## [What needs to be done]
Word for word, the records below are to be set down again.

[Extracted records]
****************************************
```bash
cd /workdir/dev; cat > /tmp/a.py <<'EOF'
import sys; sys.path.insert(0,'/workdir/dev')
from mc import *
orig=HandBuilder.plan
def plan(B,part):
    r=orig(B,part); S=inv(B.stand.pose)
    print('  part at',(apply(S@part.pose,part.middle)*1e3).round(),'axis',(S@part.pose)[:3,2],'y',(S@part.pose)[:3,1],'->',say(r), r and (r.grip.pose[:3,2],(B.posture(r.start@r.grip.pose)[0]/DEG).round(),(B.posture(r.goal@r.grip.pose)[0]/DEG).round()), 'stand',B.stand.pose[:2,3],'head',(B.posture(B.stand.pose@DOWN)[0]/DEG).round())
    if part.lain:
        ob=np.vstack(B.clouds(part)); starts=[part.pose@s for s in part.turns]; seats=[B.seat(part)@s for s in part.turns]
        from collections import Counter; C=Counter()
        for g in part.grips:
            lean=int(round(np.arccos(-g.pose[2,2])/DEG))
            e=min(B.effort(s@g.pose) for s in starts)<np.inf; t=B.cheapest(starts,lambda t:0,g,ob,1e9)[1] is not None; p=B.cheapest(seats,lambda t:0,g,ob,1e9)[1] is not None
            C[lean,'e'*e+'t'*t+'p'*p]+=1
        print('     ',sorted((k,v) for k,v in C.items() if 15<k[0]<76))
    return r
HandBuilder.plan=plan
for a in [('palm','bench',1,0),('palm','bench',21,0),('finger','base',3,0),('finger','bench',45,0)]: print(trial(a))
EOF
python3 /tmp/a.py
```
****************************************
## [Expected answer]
```bash
cd /workdir/dev; cat > /tmp/a.py <<'EOF'
import sys; sys.path.insert(0,'/workdir/dev')
from mc import *
orig=HandBuilder.plan
def plan(B,part):
    r=orig(B,part); S=inv(B.stand.pose)
    print('  part at',(apply(S@part.pose,part.middle)*1e3).round(),'axis',(S@part.pose)[:3,2],'y',(S@part.pose)[:3,1],'->',say(r), r and (r.grip.pose[:3,2],(B.posture(r.start@r.grip.pose)[0]/DEG).round(),(B.posture(r.goal@r.grip.pose)[0]/DEG).round()), 'stand',B.stand.pose[:2,3],'head',(B.posture(B.stand.pose@DOWN)[0]/DEG).round())
    if part.lain:
        ob=np.vstack(B.clouds(part)); starts=[part.pose@s for s in part.turns]; seats=[B.seat(part)@s for s in part.turns]
        from collections import Counter; C=Counter()
        for g in part.grips:
            lean=int(round(np.arccos(-g.pose[2,2])/DEG))
            e=min(B.effort(s@g.pose) for s in starts)<np.inf; t=B.cheapest(starts,lambda t:0,g,ob,1e9)[1] is not None; p=B.cheapest(seats,lambda t:0,g,ob,1e9)[1] is not None
            C[lean,'e'*e+'t'*t+'p'*p]+=1
        print('     ',sorted((k,v) for k,v in C.items() if 15<k[0]<76))
    return r
HandBuilder.plan=plan
for a in [('palm','bench',1,0),('palm','bench',21,0),('finger','base',3,0),('finger','bench',45,0)]: print(trial(a))
EOF
python3 /tmp/a.py
```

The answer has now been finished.